The transition from raw valley floor to thick green forest took about four minutes of walking and approximately four hundred years of ecological succession. Rimu and kahikatea rose above us. Tree ferns arched over the path. Moss covered every surface with the kind of thoroughness usually associated with bureaucracy. The ground was soft and springy. It smelt of cold water and old wood and slow decomposition, which sounds less pleasant than it was. There is a particular smell to old, wet native New Zealand forest that has no equivalent in Britain. It is cooler and damper and more complex than European woodland, and it stays with you.
Back in the village we found a pub and ordered a jug of stout. It arrived dark and properly cold and was consumed without a great deal of conversation. We were tired in the straightforward way that comes from walking and looking, rather than the hollow way that comes from airports and queuing.

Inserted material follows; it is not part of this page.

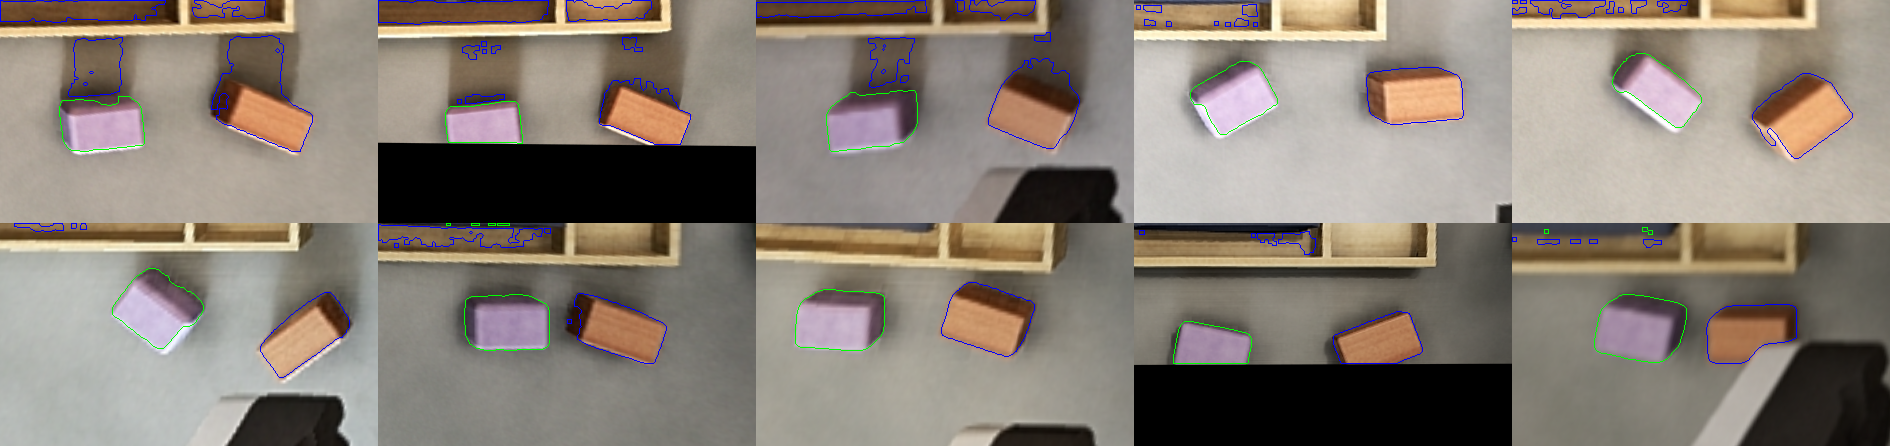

The shepherd’s hut was waiting. The glacier sat somewhere behind us in the dark, moving downhill at a pace too slow to see but entirely measurable. By the time anyone reads this, it will be a few metres smaller than it was when we watched it. That is simply what is happening to it.
🌄 The Morning Road North: Fox Glacier Village to Franz Josef
We were genuinely sorry to be leaving the shepherd’s hut after only one night. It had been absurdly cosy in that way only small wooden buildings in large landscapes can be. One could almost imagine oneself as a rugged frontier pioneer, until remembering one had underfloor heating and a decent kettle.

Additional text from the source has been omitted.